While some traders have said that they think the ongoing investment in proprietary millisecond-shaving networks is a costly war of diminishing returns, others are not yet ready to lay down arms. Jump is supposed to have “bought a de-commisioned NATO telco tower in Belgium to secure the fastest London-to-Frankfurt route,” said the source.

The source added that any one of these trading companies might own and/or be (exclusive) clients of the smaller news agencies accessing lock-ups. This conflict-of-interest situation is a huge annoyance to the legacy news agencies, who don’t make multi-million dollar trades on the side and must earn their profits solely by providing news. They’ve tried on many occasions to have the new players booted out of the lock-ups and their press passes revoked, but these efforts have been foiled partly due to governmental bureaucratic inertia and partly due to haphazard media accreditation systems devised by press gallery members themselves.

The whole situation is further complicated by the fact that it’s not just Wall Street that would be in trouble if lock-ups were abolished; Bloomberg,Thomson Reuters and Dow Jones would be cut right out of their profitable middleman role, which would undermine their entire business model. Last year, when Statistics Canada attempted to put information on the web before it was released from lock-ups, it was immediately forced to back down.

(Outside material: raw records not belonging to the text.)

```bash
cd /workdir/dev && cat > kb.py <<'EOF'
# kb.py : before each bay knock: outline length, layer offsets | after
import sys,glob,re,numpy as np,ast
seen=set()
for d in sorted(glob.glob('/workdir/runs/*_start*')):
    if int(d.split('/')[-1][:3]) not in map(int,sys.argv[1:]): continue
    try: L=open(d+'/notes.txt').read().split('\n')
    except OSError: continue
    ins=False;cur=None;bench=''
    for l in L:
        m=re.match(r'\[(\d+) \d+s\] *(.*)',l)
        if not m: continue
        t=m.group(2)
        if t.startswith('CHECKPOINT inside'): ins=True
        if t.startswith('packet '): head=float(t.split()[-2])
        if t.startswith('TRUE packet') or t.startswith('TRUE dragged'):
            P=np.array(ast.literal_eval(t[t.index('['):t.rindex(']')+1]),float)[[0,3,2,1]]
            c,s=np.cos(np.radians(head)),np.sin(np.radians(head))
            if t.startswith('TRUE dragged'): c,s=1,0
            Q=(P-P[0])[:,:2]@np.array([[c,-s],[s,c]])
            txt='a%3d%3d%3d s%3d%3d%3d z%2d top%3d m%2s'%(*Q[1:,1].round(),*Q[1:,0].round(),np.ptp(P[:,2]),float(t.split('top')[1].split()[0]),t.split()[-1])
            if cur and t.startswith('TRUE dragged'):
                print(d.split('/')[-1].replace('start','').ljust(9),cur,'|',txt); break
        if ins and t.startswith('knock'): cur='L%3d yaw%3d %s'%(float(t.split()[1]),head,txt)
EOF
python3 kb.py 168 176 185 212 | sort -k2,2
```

Reuters reported that it and other news organizations had made “strenuous representations” to StatsCan and the minister in charge to block the change.  StatsCan was supposed to come up with an alternative proposal shortly, but there’s been radio silence ever since.

As much as the internet makes it possible to do away with lock-ups, powerful vested interests won’t let go of the keys to the money-making chambers without a fight.

One thought on “Fed leak rumours shine spotlight on bigger problems with ‘media’ lock-ups

  1. This is why I think Erik Hunsader’s research here is off-base: http://www.nanex.net/aqck2/4441.html

    It’s clear that the information is NOT released from Washington at a specific time, it’s simply released from lockup “at a specific time”, which if you conveniently neglect the speed of light, means it can be unveiled in both Chicago and New York “simultaneously” (whatever that means when you are dealing with relativity).